Step 1: Define Transport Boundaries
Separate server-to-client pushes from client-to-server mutations. Unidirectional data (notifications, AI tokens, metrics) should use SSE or HTTP/2 streaming. Bidirectional state (chat messages, cursor positions, game ticks) requires WebSockets. This separation allows independent scaling, different timeout policies, and CDN compatibility for streaming endpoints.
Step 2: Implement the SSE Endpoint
Server-Sent Events run over standard HTTP. The server sets Content-Type: text/event-stream, disables caching, and writes formatted event blocks. Browsers handle reconnection automatically via the retry field.
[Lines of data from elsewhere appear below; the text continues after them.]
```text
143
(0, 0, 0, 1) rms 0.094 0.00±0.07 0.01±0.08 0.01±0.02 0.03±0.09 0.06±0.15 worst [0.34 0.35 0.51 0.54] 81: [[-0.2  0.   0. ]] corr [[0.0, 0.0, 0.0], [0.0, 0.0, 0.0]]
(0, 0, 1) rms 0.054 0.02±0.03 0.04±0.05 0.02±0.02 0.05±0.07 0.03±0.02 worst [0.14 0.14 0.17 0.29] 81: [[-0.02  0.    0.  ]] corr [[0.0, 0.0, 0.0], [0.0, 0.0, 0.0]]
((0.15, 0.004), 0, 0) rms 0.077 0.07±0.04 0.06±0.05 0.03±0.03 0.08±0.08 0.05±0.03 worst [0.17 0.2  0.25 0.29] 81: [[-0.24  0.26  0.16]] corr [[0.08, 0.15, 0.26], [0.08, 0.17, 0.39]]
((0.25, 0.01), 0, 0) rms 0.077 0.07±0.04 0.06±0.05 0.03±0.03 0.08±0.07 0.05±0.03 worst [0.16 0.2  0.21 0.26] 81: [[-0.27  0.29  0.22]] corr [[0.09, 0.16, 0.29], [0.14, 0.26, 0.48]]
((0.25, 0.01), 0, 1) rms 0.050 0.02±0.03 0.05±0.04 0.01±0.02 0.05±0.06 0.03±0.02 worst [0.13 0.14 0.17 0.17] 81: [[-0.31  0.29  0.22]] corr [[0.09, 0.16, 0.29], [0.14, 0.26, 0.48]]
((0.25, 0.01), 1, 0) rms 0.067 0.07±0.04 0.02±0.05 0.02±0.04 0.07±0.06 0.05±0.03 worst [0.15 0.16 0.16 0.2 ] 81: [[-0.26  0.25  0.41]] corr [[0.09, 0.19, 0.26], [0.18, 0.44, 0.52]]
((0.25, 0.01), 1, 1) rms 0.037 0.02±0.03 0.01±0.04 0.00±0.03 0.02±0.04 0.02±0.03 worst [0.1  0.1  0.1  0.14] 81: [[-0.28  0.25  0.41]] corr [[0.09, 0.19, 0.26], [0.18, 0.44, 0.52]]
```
import { createServer, IncomingMessage, ServerResponse } from 'http';
interface StreamPayload {
id: string;
type: 'update' | 'heartbeat' | 'error';
data: Record<string, unknown>;
}
class EventStreamController {
private clients: Set<ServerResponse> = new Set();
subscribe(req: IncomingMessage, res: ServerResponse): void {
res.writeHead(200, {
'Content-Type': 'text/event-stream',
'Cache-Control': 'no-cache',
'Connection': 'keep-alive',
'X-Accel-Buffering': 'no'
});
this.clients.add(res);
req.on('close', () => this.clients.delete(res));
res.on('finish', () => this.clients.delete(res));
// Initial connection acknowledgment
this.pushToClient(res, {
id: crypto.randomUUID(),
type: 'update',
data: { status: 'connected' }
});
}
broadcast(payload: StreamPayload): void {
const formatted = `id: ${payload.id}\nevent: ${payload.type}\ndata: ${JSON.stringify(payload.data)}\n\n`;
for (const client of this.clients) {
if (!client.writableEnded) {
client.write(formatted);
}
}
}
private pushToClient(res: ServerResponse, payload: StreamPayload): void {
if (!res.writableEnded) {
res.write(`id: ${payload.id}\nevent: ${payload.type}\ndata: ${JSON.stringify(payload.data)}\n\n`);
}
}
}
const streamController = new EventStreamController();
const server = createServer((req, res) => {
if (req.url === '/stream/telemetry') {
streamController.subscribe(req, res);
} else {
res.writeHead(404);
res.end();
}
});
server.listen(3000, () => console.log('Realtime service running on :3000'));
Step 3: Implement the WebSocket Broker
Bidirectional communication requires explicit message framing, connection lifecycle management, and application-level heartbeats. Unlike SSE, WebSocket clients do not auto-reconnect; the application must handle reconnection logic.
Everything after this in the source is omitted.